Si bloccò a pochi metri da noi e Ugo Maniero, di spalle e intento a bearsi della rotondità dei miei seni, non se ne avvide. Stavo per salutarlo, e avere così un pretesto per sganciarmi da quella sgradita visita ai raggi X quando la sua faccia sembrò... non tremare, ma quasi, quasi vibrare... come pervasa da un movimento appena sotto la pelle del viso. Ma fu questione di un decimo di secondo, tanto da chiedersi se era successo davvero.
- Ehi, Andrea, ciao! - lo salutai con un tono di voce più vivace del dovuto. Maniero si voltò in direzione del mio sguardo ma il ragazzo si era infilato in un passaggio tra due basse cassettiere ed era scomparso.
- Ma chi... - disse il Maniero, mentre gli passavo accanto chiamando il nome di Andrea. Lo seguii nello stretto passaggio ma non trovai nessuno, se non la polvere e i vecchi libri che mi guardavano muti.
- Andrea? - chiamai ancora, ma decisamente più a bassa voce. Il magazzino non mi rispose, mentre un tuono veniva a schiacciarsi sui vetri opachi e sporchi di una finestrella che dava sul piano stradale. Guardai fuori, ed era come guardare dal vetro di un acquario incrostato dal tempo. Fuori alcuni piedi di passanti acceleravano il passo per sfuggire alle prime grosse gocce che si stava schiacciando sul porfido tiepido. L’aria sapeva di ozono, e di ricordi di temporali d’infanzia.

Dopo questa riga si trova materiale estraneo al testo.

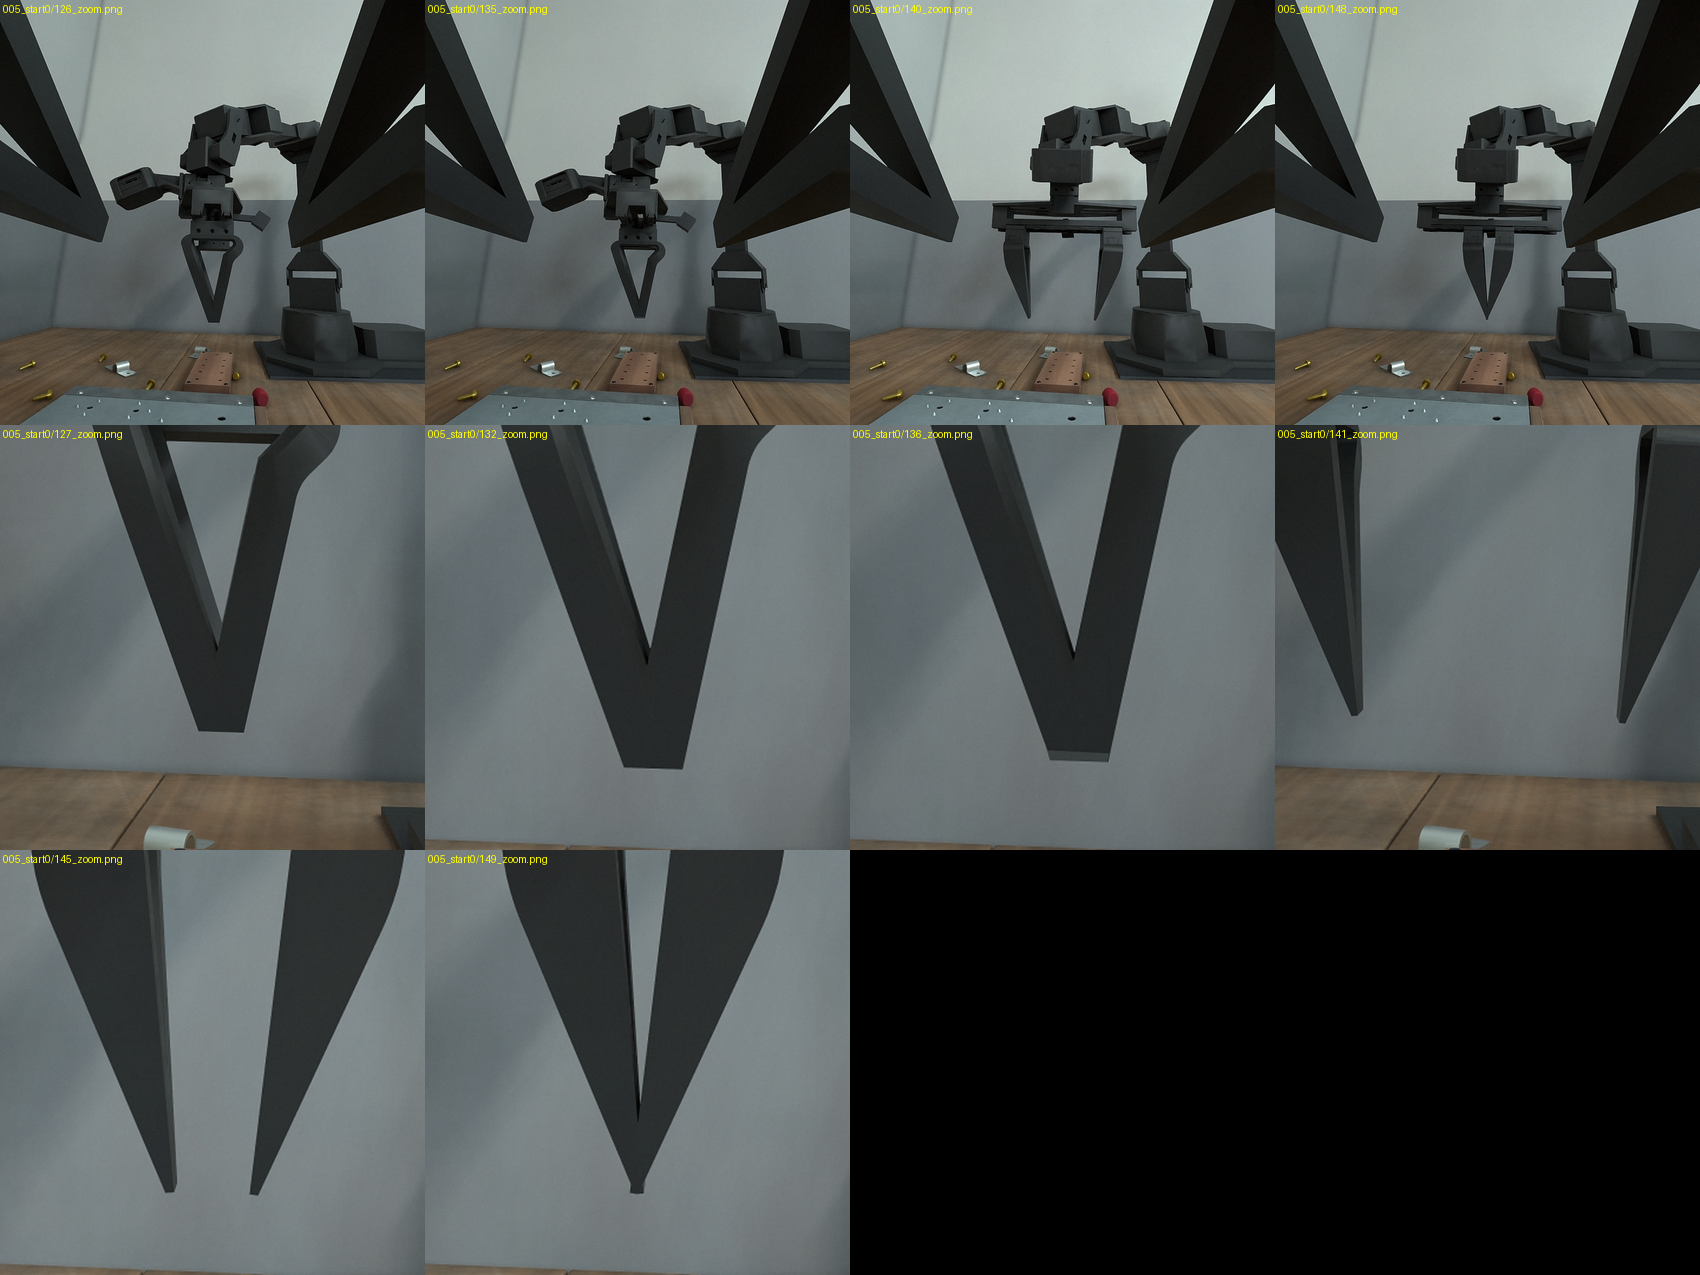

Il mio inseguito, per qualche motivo che sapeva solo lui, si era dileguato. Gironzolai senza risultato per i corridoi formati dagli archivi, poi tornai stancamente verso il punto dove stavo cercando i libri, sicura di dovermi sorbire qualche altra simpatica battuta di Ugo Maniero. L’uomo era appoggiato ad un basso schedario, e si teneva la testa tra le mani. Stava borbottando qualcosa, ma sembrava più un lamento che altro. Forse qualche altro scherzo idiota?, pensai sospettosa.
- Qualcosa che non va, signor Ugo? - chiesi titubante.
Lui si girò in direzione della mia voce, non guardandomi proprio. I suoi occhi... i suoi occhi erano pieni di sangue. Dove di solito c’è il bianco dell’occhio ora vedevo un colore scarlatto scuro. Due sottili lacrime rosse stavano scendendo lungo le guance. Mi cercò con la testa di qua e di là e agitò le mani:
- Chi parla? Chi è? - esclamò agitato - ...e perché cazzo non riaccendete quella luce? -

N.d.A: a differenza di quel che afferma quel furbacchione di Andrea, la poesia lasciata misteriosamente nel pc non è farina del suo sacco, bensì la splendida 'Il tuo più tenue sguardo' di E.E. Cummings.